Directions for the Field

                Interest in the family seems to be increasing.  Schorr (1988) has pointed out that the American family with high rates of marital splits, large numbers of adolescent pregnancies, disruptive effects of drugs and alcohol, and often living in abject poverty is in great trouble, and that the consequences for children are deplorable.  Furthermore, she points out in the title of her book that solutions are Within our reach, that is, we already know how to alleviate many of these problems.

                Applied psychology has turned away from its preoccupation with the treatment of symptoms arising from early repressed conflicts and turned toward what is called cognitive-behavioral psychology with its here-and-now orientation, concern with thoughts, and emphasis on action.  Because so much of this new direction is based soundly on research, and the effectiveness of interventions that have emerged has been demonstrated, it can be expected to continue. The general line of theory and application can also be expected to have an effect on research on family interventions.

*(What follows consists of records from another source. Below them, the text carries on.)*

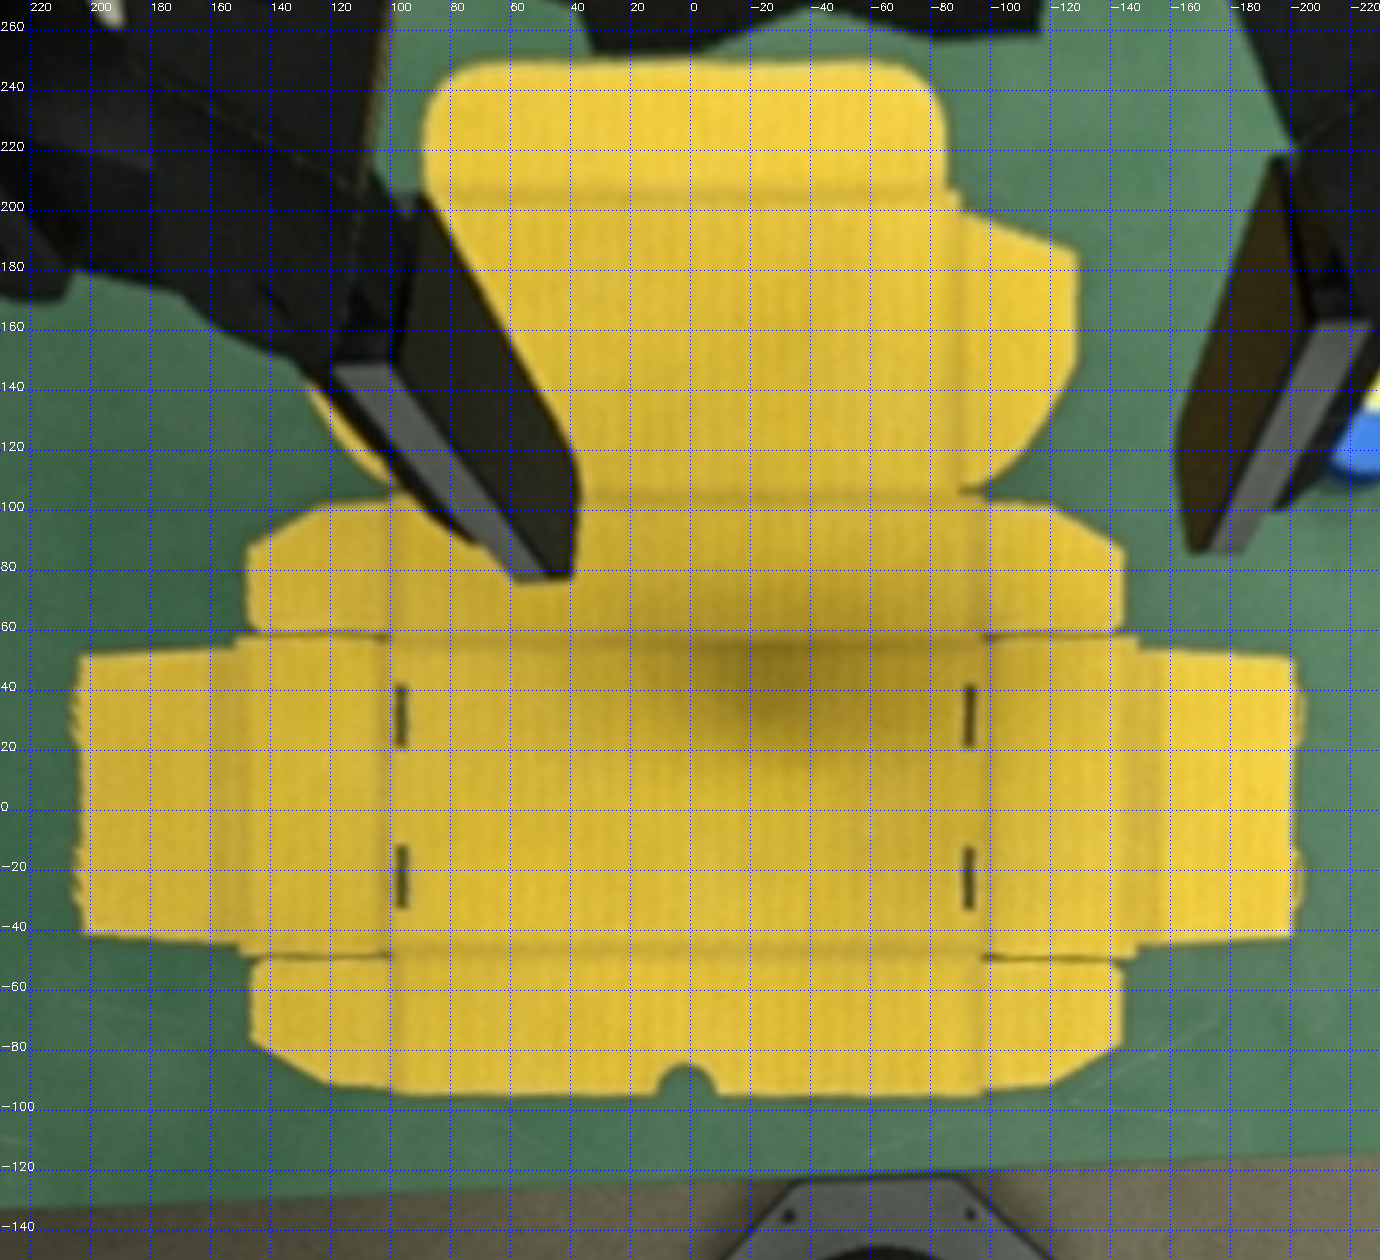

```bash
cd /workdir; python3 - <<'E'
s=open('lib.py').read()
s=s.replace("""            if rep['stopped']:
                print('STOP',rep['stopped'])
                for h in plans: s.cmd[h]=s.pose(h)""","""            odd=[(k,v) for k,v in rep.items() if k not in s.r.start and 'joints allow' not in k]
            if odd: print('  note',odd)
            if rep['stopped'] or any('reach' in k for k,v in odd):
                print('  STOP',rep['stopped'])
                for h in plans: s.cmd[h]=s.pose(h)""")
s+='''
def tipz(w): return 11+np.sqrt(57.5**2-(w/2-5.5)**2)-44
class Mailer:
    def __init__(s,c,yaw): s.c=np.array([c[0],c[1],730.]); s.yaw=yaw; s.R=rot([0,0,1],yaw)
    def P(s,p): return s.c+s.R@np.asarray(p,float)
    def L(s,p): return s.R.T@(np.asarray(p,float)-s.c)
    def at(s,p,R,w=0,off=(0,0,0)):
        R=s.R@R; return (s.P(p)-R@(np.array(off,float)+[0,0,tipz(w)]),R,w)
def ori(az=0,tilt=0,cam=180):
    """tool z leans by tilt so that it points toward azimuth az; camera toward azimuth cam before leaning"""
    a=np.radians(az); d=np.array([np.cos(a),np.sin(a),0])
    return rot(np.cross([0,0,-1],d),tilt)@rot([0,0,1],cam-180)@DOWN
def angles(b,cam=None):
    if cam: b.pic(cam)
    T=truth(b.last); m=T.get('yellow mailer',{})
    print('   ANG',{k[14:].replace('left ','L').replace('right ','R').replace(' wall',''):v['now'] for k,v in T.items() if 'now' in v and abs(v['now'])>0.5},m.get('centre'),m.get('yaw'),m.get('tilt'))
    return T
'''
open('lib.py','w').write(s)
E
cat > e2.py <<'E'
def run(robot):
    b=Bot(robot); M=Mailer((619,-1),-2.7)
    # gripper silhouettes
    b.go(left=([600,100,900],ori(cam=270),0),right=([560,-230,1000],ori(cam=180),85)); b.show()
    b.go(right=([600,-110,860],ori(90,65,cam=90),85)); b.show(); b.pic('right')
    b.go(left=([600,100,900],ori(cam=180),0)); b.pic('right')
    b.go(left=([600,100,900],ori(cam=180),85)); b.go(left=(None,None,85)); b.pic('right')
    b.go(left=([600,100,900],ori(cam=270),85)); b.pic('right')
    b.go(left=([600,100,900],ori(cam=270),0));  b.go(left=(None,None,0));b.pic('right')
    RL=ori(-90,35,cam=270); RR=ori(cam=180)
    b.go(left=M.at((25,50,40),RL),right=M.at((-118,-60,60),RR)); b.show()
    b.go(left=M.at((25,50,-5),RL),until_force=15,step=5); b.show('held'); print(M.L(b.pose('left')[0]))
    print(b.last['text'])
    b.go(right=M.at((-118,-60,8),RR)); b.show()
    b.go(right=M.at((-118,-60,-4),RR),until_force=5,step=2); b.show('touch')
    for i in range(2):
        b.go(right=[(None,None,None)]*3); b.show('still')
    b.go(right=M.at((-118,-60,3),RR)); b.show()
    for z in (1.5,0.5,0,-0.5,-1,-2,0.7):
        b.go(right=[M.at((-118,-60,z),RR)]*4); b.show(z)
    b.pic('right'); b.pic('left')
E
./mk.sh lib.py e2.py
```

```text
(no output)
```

                Psychologists seem to be increasingly aware of the need to work with environments, not just individuals. This concern has been articulated by such developmental psychologists as Bronfenbrenner (1979) and Garbarino (1982), but clinicians have been slow to grasp the implications of an ecological approach. Of course, there are exceptions as in the work of Lusterman (1988). Briefly, in working with families the first step is to analyze the life circumstances, the situation, or context of individual families, identify the major problems, describe the resources that are available, and find the blocks to attaining individual and family goals.  Essential in this process is that the professional pay close attention to what family members want for themselves and for others in their family.  It is also essential that attention be given to what the family needs to reach their goals.  In this assessment, the professional should place heavy emphasis on research-based knowledge.  Then, the family's stated wants and the professional's assessment of needs are examined together for coherence and compatibility.  The process of blending these two sources of information is an interactive, or transactive, one, with each being modified and amplified by the other. The process requires a true collaborative interaction between the family members and the professionals in designing services that are mutually satisfactory.  In the past this process has been neglected in favor of the authority of the professionals, and families have suffered mistreatment and neglect.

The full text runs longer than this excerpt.